It's always nice when one's brain and one's heart reach a truce. Unfortunately, I am not always a party to their articulation of the truce - so I have no idea why it happened a few days ago. Except that maybe Mom laughing hysterically at my problems put them into a more handle-able perspective for me? It sounds like an unusual cure, for sure, but I'll take what I can get.
This post should be full of profundity.
But I am not really that interested in profundity at the moment. Instead, I am interested in finding out where my cappucino has gone to. Dove il cappucino? Desidero un cappucino, adesso. The decor of Blue Bar is really not that pleasing - I do not come for atmosphere. I come for caffeine. Full stop.

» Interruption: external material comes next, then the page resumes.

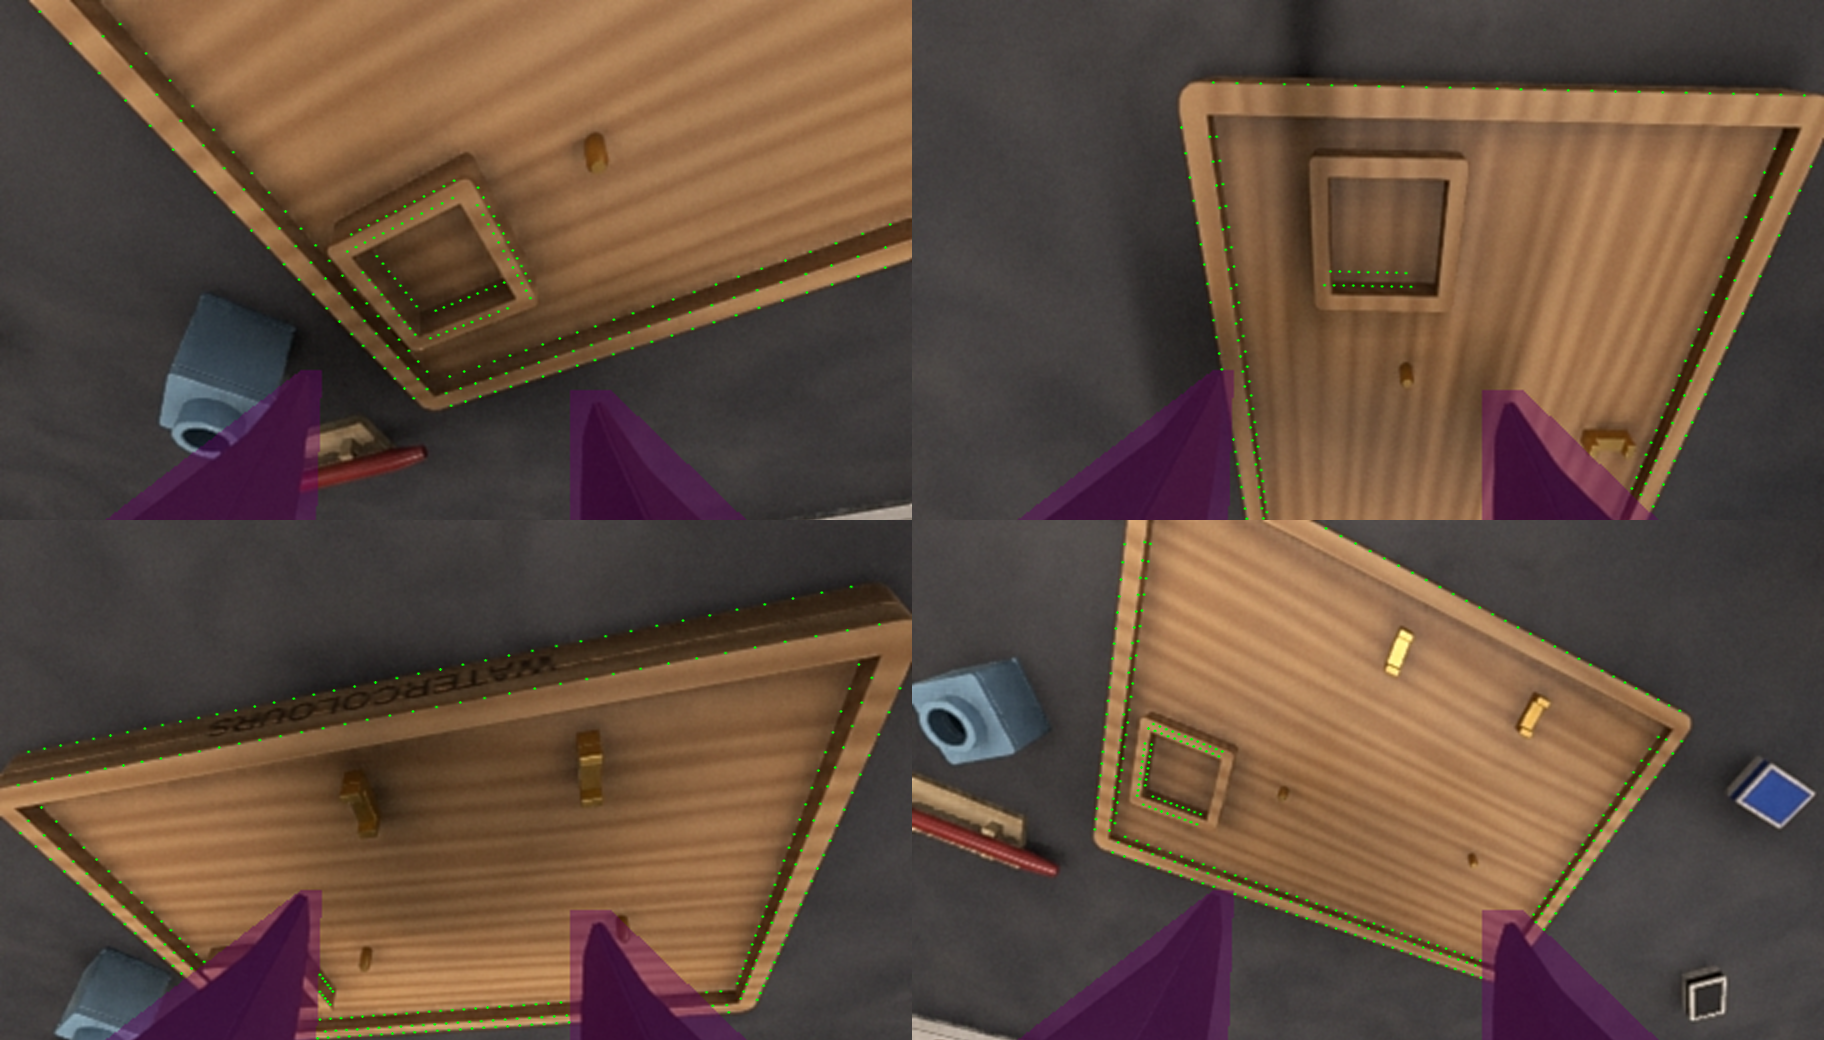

If my hands don't stop hurting soon, I am going to break down and cry. Actually, I kind of wish that I could just have my little inevitable stress-crying bout right now so that I could stop being on the verge of it for days at a time. Over the weirdest things, too. Alexis, Jeff, and Esther denied me access to one of their poetry workshopping sessions. . . well, so what? I'm not in the class, so it's a perfectly reasonable thing for them to do. I've just never been on the outside of a writing group in my life. It was a weird feeling, like the validity of my poetic identity had been denied. I didn't like it much. It must be depressing to be just an art major.
Will I still drink this much coca cola when I'm in the United States?
I think I need to go in search of my cappucino. Like, deep sea diving, only for caffeinated goodness.